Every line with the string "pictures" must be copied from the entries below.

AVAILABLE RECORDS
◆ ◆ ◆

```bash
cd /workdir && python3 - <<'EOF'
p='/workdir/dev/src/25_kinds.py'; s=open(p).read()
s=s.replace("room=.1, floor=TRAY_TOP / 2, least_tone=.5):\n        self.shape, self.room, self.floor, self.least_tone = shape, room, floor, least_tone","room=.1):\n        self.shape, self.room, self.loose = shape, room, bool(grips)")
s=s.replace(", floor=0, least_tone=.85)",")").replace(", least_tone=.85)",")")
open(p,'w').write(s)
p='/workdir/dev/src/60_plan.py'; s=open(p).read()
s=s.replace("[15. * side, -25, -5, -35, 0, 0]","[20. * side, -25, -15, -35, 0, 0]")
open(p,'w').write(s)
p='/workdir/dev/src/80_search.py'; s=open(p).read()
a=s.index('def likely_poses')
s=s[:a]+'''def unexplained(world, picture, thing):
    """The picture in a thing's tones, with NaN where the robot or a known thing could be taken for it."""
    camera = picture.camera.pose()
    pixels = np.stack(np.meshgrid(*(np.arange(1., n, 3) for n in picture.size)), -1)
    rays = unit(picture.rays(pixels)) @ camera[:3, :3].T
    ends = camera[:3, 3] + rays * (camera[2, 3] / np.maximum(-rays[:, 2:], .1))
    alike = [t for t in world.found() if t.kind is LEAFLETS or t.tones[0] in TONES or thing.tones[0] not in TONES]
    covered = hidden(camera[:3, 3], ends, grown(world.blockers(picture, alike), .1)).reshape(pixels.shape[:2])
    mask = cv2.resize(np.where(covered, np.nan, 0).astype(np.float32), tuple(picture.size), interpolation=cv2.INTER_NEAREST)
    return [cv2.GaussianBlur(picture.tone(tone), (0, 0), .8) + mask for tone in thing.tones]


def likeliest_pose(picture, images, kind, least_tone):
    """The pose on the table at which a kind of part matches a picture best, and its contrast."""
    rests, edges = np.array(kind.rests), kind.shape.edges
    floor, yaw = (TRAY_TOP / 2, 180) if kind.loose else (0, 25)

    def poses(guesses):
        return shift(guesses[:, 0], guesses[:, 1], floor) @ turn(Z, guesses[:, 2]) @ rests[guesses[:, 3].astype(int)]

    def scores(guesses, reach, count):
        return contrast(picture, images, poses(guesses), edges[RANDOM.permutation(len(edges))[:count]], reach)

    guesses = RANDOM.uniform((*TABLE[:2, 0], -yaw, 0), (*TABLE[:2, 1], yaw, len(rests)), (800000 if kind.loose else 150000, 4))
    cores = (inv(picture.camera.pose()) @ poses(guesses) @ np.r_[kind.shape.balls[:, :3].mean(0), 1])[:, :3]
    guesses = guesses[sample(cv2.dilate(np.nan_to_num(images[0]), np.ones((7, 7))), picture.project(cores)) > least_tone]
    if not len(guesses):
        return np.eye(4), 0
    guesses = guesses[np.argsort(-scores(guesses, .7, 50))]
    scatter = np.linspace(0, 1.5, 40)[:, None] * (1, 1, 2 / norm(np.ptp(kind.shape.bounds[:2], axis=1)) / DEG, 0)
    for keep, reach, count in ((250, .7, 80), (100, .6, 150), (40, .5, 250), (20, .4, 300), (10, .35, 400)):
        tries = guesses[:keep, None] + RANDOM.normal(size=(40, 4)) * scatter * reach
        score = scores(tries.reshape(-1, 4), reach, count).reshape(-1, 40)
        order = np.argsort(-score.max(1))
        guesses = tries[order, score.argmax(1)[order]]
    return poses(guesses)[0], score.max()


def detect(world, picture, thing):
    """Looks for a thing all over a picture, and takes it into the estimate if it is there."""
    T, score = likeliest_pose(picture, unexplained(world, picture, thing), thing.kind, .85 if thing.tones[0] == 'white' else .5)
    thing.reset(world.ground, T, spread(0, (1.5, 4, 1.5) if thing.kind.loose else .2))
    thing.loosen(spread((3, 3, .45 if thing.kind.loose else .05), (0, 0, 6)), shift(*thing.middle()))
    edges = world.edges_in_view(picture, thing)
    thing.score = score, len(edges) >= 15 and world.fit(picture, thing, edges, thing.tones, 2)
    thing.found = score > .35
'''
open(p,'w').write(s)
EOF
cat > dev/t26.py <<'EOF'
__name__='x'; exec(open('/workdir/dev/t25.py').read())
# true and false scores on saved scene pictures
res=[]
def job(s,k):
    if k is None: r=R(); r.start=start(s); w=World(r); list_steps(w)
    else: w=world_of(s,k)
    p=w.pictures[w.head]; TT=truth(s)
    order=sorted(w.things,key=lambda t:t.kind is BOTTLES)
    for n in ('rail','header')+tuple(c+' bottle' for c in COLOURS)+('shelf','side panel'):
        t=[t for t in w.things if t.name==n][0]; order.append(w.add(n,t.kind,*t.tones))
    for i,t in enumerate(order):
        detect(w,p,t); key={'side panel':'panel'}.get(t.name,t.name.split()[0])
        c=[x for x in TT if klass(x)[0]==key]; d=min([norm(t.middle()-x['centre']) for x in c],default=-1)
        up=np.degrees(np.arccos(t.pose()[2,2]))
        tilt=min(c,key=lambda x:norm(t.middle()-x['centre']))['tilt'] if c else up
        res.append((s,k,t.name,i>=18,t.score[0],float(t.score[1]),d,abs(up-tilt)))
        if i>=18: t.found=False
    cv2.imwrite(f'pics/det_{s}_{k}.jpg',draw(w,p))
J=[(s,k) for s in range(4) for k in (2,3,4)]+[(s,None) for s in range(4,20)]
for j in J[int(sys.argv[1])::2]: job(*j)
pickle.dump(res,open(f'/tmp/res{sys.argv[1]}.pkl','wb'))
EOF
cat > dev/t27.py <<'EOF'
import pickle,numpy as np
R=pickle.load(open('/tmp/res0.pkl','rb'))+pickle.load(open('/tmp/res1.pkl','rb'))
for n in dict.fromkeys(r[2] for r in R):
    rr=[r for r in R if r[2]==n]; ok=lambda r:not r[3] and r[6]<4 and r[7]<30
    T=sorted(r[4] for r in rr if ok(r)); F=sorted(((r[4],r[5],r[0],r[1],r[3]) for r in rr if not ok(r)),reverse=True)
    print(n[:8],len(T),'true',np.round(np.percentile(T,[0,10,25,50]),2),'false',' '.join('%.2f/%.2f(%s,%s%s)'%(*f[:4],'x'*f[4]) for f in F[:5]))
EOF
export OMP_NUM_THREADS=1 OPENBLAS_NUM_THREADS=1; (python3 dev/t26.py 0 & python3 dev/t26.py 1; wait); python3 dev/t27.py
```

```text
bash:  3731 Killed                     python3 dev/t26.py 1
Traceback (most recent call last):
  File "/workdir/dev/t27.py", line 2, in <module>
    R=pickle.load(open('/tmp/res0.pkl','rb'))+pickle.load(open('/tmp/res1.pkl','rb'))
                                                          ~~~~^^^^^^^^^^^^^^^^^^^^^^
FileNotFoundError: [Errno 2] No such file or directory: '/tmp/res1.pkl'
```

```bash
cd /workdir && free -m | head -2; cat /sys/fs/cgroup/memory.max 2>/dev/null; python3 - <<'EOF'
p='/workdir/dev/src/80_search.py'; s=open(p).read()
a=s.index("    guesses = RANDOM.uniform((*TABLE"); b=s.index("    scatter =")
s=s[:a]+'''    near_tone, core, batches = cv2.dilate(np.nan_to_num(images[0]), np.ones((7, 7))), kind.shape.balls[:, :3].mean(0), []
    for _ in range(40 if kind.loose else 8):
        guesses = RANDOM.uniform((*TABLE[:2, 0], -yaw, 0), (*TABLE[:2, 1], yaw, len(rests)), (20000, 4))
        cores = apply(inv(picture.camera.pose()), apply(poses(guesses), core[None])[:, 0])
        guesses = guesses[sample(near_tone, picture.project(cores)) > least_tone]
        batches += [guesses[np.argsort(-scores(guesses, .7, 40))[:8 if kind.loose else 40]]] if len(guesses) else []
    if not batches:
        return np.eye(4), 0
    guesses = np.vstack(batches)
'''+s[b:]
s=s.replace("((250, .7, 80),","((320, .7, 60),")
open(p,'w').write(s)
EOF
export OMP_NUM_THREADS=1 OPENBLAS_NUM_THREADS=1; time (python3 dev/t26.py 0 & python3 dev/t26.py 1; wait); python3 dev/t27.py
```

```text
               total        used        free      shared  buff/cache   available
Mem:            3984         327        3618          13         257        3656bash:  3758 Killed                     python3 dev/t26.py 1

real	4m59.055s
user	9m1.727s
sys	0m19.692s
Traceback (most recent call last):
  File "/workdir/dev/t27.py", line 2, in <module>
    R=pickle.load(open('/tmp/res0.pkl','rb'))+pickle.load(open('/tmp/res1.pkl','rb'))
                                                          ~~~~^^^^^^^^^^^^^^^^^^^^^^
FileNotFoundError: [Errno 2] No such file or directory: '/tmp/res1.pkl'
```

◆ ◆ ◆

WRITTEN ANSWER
# true and false scores on saved scene pictures
    p=w.pictures[w.head]; TT=truth(s)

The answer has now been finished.